Vous dites aussi que vous avez de l’inquiétude. Remarquez, je comprends : moi aussi, en ce moment, j’ai beaucoup d’inquiétudes… §Nous limitons, dites-vous, cette disposition pénale aux faits commis pendant l’état d’urgence sanitaire. Mais, madame la garde des sceaux, nous l’avons fait exprès ! C’est justement parce qu’il y a l’état d’urgence sanitaire, une situation exceptionnelle, qu’il nous faut, pour la traiter, prendre des mesures exceptionnelles – et d’ailleurs temporaires.
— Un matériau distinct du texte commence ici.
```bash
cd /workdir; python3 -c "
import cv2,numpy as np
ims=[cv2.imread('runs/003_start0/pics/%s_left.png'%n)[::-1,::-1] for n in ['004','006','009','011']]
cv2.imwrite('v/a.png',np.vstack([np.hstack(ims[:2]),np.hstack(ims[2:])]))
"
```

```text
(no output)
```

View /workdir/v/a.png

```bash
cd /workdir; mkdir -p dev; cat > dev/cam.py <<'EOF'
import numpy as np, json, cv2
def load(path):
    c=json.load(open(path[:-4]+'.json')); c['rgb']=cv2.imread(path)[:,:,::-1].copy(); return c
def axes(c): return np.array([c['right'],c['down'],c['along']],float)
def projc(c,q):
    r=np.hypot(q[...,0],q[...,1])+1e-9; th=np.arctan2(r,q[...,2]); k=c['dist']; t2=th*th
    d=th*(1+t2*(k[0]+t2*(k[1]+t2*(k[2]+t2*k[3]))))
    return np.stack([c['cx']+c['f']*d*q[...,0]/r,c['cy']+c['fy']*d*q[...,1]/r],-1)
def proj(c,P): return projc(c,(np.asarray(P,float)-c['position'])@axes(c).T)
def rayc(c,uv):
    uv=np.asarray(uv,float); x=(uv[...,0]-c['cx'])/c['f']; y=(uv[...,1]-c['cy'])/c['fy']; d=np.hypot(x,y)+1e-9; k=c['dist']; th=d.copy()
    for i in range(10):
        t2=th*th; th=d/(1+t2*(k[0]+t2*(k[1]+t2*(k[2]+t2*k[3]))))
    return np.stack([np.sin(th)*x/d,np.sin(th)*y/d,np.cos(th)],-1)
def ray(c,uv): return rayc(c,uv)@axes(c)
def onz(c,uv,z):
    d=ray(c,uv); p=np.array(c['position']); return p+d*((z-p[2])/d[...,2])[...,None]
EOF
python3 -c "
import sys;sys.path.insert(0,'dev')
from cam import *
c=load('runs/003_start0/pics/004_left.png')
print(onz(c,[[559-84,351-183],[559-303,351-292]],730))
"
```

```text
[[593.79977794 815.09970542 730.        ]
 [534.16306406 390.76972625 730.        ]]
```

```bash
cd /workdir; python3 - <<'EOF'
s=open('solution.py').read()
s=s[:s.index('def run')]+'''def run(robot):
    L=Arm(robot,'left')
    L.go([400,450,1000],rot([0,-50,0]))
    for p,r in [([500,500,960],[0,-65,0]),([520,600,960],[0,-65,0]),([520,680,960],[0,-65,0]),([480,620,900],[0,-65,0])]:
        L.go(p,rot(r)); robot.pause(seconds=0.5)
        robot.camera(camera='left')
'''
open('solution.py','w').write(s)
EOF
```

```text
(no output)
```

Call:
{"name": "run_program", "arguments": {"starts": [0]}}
Vous nous expliquez ensuite qu’il y aurait un risque de rupture d’égalité, parce que la responsabilité pénale de quelqu’un ne serait pas engagée en application des dispositions que nous prenons dans les mêmes conditions qu’en application des dispositions de droit commun. Madame la garde des sceaux, il n’y a pas d’inégalité à traiter différemment des situations différentes ! Et si l’état d’urgence sanitaire n’est pas une situation différente justifiant l’application d’un droit différent – à condition qu’il ne porte atteinte à aucun principe fondamental… En réalité, nous appliquons le principe d’égalité en mettant en œuvre des règles différentes dans des situations différentes.
Voilà pourquoi j’ai eu de la peine en lisant non seulement le dispositif de votre amendement, mais aussi son objet. Je n’émettrai pas un avis défavorable ; cet amendement, je vous demanderai, tout simplement, de le retirer.